Not so here. “American Girls” opens with hushed piano and the soft skitter of the hi-hat, before a funk beat breaks onto the chorus: “Known you for ages/ That’s all I’ve heard/ My friends are all in love with American girls,” Styles croons. It’s Eighties Italo disco with a hint of French house, like a jolt of espresso to set you up for what follows. There’s the brilliant chaos of “Ready, Steady, Go!” with its dizzying outro, bloopy keys and Sons of Kemet co-founder Tom Skinner keeping Styles on a loose leash with his drum rhythms. “Dance No More” is fantastic, riffing on Rick James’s 1981 hit “Super Freak” as Styles squawks: “Gotta get your feet wet/ Respect/ Respect your motheeeeer!”

As with “Aperture” – and all of his solo albums, in fact – Styles favours songwriting in vignette form. No song exemplifies this so much as “Pop”, a sexy, explorative number with squelchy funk beats and lyrics that play out like blurry snapshots of the night before. “Am I in over my head?” Styles questions, his vocodered voice adding a hazy, drunken quality. “This could go anywhere/ I do it again and again… It’s just me, on my knees, squeaky clean fantasy.” He worries he’s lost himself on “Are You Listening Yet?”, chastising the way he likes “the way she talks/ Never what she says”.

While not everything works – there are still some clunky turns of phrase here and there – Kiss All the Time offers more insight into Styles’s current psyche than ever. “Taste Back” finds him wrestling with a situationship, while “Paint By Numbers” seemingly addresses his guilt amid the fallout from his split with director Olivia Wilde, who was seen bringing her two children to his shows while they were dating. “Holding the weight of the American children whose hearts you break/ Was it a tragedy when you told her/ I’m not even 33,” Styles sings.
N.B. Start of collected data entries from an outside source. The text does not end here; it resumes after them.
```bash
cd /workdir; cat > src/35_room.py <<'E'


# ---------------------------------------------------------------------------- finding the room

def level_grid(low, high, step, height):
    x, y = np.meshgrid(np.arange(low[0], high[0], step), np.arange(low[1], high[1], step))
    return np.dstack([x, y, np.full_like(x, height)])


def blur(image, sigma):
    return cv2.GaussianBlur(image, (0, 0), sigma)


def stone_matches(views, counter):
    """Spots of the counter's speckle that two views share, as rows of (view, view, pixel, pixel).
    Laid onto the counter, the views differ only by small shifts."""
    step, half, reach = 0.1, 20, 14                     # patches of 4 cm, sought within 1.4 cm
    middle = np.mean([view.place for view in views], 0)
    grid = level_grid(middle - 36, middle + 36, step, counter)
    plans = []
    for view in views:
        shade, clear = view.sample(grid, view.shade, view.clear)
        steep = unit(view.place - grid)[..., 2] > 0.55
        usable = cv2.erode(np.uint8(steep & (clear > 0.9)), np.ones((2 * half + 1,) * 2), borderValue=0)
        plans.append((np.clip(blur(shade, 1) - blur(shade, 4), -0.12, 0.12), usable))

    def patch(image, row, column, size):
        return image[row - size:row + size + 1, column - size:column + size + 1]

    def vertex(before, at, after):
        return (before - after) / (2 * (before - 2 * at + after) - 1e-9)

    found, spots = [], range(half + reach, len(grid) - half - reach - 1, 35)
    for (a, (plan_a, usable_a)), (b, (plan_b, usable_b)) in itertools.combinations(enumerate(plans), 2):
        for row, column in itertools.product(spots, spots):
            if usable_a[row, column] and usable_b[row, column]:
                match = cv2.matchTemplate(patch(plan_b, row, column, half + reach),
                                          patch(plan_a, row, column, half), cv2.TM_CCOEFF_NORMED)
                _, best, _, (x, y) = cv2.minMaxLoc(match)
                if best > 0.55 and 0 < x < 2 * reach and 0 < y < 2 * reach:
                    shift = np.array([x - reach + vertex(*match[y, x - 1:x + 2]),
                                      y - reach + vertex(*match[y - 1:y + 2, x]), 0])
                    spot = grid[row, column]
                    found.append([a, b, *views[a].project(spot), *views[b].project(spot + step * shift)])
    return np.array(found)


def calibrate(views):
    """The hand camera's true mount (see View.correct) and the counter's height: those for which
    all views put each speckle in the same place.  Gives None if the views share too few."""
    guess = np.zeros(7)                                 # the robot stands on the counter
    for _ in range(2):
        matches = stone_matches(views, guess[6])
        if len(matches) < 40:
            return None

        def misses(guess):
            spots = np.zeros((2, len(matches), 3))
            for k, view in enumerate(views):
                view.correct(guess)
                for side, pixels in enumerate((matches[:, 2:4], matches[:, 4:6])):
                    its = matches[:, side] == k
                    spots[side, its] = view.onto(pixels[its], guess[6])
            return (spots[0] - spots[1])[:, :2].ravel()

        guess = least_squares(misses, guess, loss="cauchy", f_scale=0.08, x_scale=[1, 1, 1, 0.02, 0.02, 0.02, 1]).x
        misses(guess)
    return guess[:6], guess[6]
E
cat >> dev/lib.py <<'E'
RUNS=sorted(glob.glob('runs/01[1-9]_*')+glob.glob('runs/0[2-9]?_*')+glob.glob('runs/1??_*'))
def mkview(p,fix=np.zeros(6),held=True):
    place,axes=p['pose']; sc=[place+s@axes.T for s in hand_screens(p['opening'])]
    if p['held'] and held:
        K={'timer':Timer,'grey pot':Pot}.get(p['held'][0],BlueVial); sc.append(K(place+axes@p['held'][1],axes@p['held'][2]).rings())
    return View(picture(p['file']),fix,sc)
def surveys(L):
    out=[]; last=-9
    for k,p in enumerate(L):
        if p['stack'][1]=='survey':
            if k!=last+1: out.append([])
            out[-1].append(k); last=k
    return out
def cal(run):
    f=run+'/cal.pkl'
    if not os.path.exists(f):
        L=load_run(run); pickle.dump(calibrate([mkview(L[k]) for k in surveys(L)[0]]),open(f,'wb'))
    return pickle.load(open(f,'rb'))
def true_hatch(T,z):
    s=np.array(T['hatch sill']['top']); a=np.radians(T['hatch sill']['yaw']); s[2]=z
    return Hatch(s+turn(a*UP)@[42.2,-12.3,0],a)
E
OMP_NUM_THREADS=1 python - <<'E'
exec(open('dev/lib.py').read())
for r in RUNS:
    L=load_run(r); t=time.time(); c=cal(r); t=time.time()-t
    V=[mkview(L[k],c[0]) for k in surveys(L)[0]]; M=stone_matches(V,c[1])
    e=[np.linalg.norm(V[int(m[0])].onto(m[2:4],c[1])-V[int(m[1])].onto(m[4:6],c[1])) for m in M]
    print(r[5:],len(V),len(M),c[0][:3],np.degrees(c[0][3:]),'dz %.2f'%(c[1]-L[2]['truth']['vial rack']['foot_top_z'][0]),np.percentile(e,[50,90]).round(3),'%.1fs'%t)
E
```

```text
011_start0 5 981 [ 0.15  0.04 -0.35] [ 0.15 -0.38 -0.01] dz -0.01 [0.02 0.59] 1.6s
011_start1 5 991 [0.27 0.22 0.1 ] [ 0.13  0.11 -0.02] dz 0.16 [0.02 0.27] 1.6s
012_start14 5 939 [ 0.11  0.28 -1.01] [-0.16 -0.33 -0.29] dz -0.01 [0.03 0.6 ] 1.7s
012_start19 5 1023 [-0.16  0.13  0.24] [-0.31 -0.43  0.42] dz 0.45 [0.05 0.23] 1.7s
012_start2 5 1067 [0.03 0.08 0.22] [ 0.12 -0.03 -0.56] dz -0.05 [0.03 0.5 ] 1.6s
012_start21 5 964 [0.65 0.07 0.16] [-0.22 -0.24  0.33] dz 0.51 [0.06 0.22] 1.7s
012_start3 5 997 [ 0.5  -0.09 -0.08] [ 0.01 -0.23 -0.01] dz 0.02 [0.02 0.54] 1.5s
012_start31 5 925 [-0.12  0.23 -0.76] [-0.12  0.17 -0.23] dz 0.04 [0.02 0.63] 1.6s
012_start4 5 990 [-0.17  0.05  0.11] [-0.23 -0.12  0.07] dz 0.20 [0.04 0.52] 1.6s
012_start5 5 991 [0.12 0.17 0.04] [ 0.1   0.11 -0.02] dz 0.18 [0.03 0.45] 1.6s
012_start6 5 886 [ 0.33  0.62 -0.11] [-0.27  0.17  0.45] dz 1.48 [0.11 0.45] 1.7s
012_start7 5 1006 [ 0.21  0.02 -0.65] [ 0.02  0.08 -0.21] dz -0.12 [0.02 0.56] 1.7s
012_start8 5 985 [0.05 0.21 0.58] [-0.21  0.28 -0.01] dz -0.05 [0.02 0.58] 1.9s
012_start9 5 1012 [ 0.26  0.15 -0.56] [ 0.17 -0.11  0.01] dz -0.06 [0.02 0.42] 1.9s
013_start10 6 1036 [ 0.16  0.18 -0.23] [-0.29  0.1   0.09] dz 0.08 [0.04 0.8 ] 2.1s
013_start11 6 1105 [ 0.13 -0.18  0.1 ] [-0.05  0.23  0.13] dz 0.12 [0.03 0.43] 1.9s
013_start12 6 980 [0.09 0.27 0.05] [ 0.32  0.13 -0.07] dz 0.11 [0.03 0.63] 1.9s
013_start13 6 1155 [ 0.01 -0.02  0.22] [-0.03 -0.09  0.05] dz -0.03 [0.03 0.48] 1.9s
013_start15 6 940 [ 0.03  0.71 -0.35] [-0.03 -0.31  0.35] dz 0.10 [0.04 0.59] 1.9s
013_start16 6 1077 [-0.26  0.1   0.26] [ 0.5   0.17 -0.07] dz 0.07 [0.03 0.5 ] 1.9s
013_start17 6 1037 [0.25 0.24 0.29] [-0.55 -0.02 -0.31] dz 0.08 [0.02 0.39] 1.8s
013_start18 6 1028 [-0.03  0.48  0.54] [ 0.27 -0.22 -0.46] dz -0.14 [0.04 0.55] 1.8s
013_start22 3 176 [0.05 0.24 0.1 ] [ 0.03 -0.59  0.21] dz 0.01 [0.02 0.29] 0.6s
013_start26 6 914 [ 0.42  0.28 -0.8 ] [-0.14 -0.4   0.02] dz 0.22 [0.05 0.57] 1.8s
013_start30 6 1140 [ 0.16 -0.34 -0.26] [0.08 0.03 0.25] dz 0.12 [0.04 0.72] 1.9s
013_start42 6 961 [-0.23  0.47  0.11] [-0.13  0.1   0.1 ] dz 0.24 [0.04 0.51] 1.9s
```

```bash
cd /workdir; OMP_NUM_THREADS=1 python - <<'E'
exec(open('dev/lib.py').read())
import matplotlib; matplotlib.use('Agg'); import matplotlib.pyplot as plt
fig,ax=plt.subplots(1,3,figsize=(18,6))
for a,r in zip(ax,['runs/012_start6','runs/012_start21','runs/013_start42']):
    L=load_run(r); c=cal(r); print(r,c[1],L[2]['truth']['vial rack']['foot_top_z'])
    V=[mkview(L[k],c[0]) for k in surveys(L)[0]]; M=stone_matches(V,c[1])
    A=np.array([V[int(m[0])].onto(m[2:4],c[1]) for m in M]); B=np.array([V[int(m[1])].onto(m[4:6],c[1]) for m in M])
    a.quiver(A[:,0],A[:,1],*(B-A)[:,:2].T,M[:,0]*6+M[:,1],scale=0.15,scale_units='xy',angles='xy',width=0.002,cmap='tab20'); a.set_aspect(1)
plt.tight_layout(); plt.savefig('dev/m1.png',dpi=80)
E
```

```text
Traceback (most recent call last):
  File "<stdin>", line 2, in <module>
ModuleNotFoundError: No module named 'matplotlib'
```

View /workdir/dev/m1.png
You get the sense he’s spent some time wondering “what if” things had turned out differently. His voice is full of yearning on “The Waiting Game”, with a touch of Bowie in his deeper register over a lopsided, Radiohead-style minor chord on the guitar.

“Coming Up Roses” is wonderful, from the opening sound of the orchestra tuning up to the pluck of violins and glide of the cello, beautifully arranged by conductor Jules Buckley. Styles channels Chet Baker here on what is perhaps his best vocal performance, with gorgeous phrasing and careful annunciation. “Tell me your fears/ I’ve turned back the clocks, it’s that time of year/ If we stay the course we could get it right/ But I’m not devoid of an appetite,” he sings.

It’s almost a relief to have Styles back, given how women in pop have been doing so much of the work in recent years. And really, he has no true male peer (artists such as Bad Bunny, Sam Fender and The Weeknd excel in their own lanes), as much as newcomers such as Benson Boone might try. No one can match his level of pizzazz. By stepping away for a minute, allowing any fears of getting left behind to cease, Styles has been able to return with newfound clarity and, more importantly, music that actually sounds like him. He let the light in, and it shows.